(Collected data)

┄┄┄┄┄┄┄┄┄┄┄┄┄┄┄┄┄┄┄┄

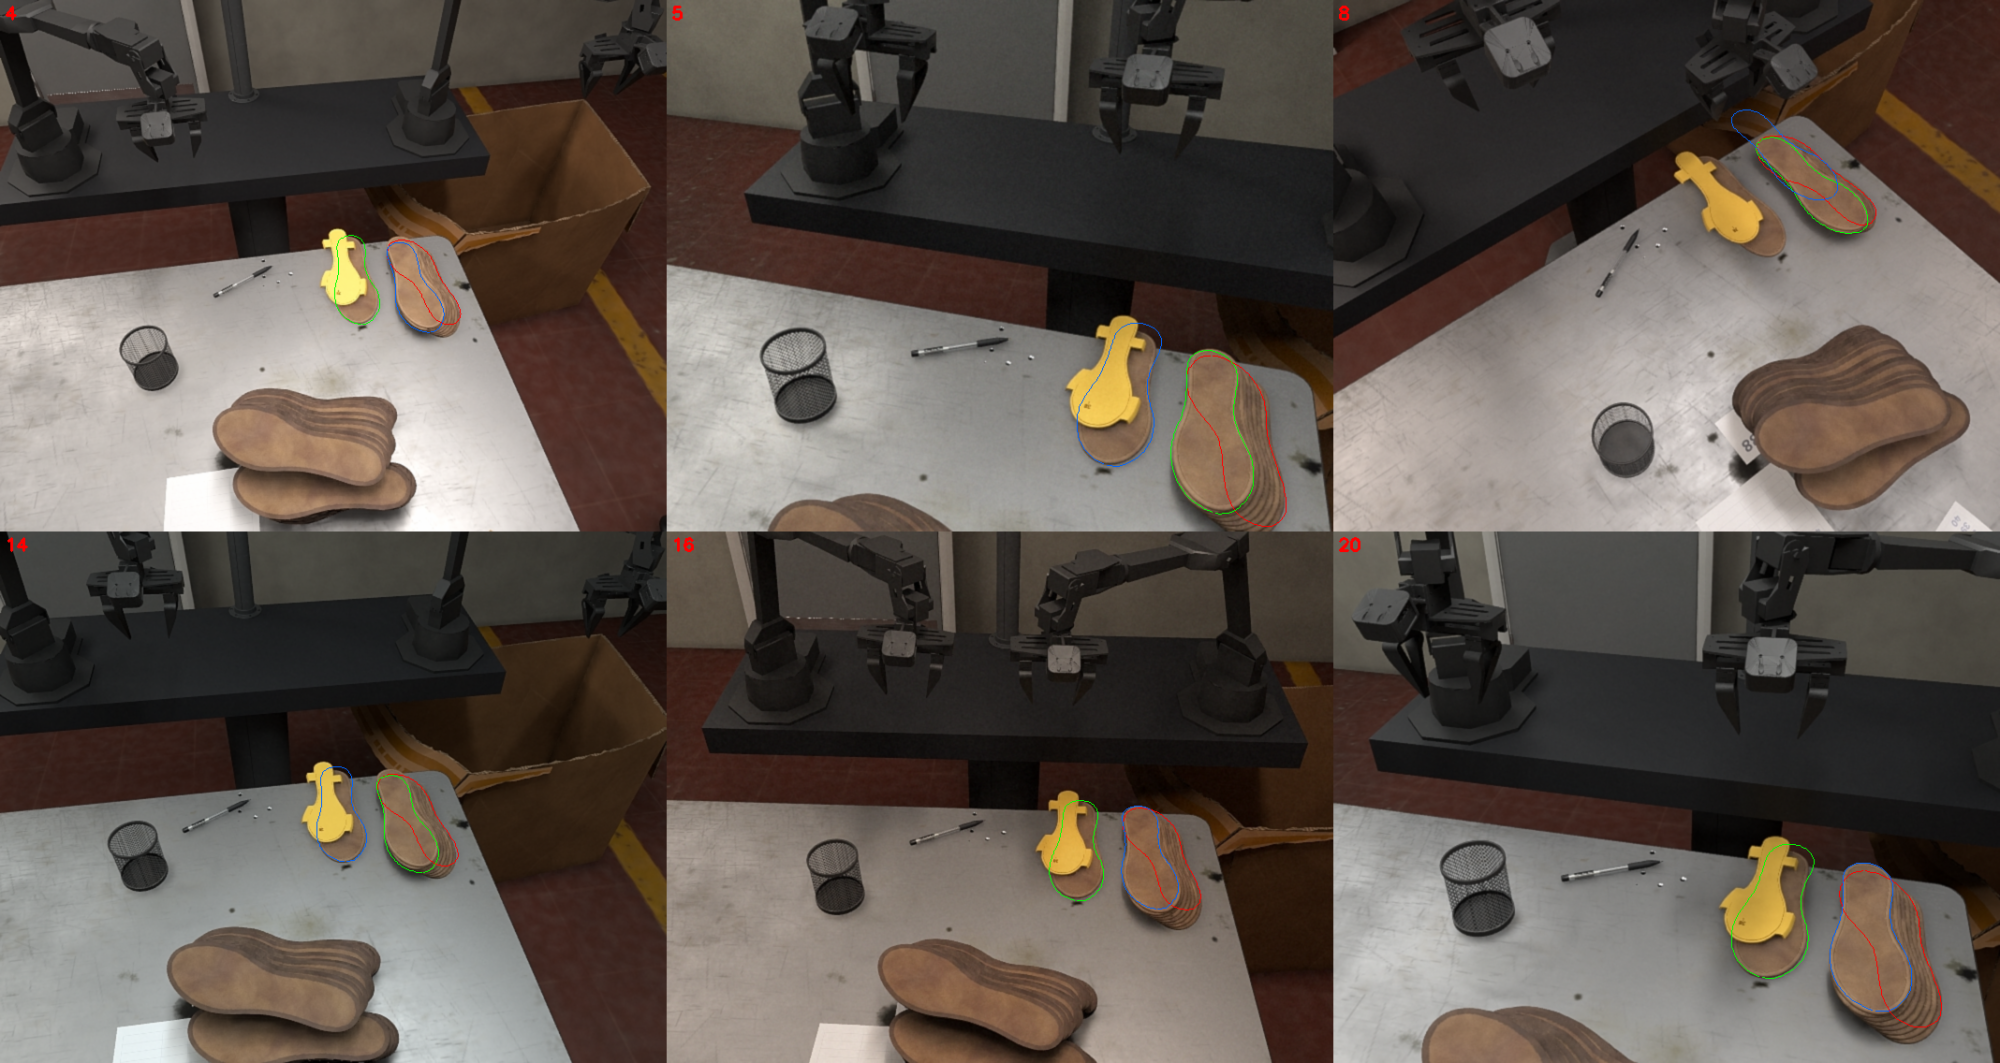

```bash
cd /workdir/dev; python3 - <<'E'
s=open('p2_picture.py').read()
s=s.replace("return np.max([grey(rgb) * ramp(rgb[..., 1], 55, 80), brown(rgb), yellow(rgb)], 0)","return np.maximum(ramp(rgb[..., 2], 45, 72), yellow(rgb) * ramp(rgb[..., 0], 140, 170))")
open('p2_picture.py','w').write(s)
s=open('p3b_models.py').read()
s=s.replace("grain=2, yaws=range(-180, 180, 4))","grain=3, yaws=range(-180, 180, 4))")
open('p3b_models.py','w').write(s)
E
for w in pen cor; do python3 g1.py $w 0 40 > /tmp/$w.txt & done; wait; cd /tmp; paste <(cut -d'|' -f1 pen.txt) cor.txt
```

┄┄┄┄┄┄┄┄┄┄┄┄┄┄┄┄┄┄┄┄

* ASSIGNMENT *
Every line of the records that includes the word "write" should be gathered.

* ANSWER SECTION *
open('p2_picture.py','w').write(s)
open('p3b_models.py','w').write(s)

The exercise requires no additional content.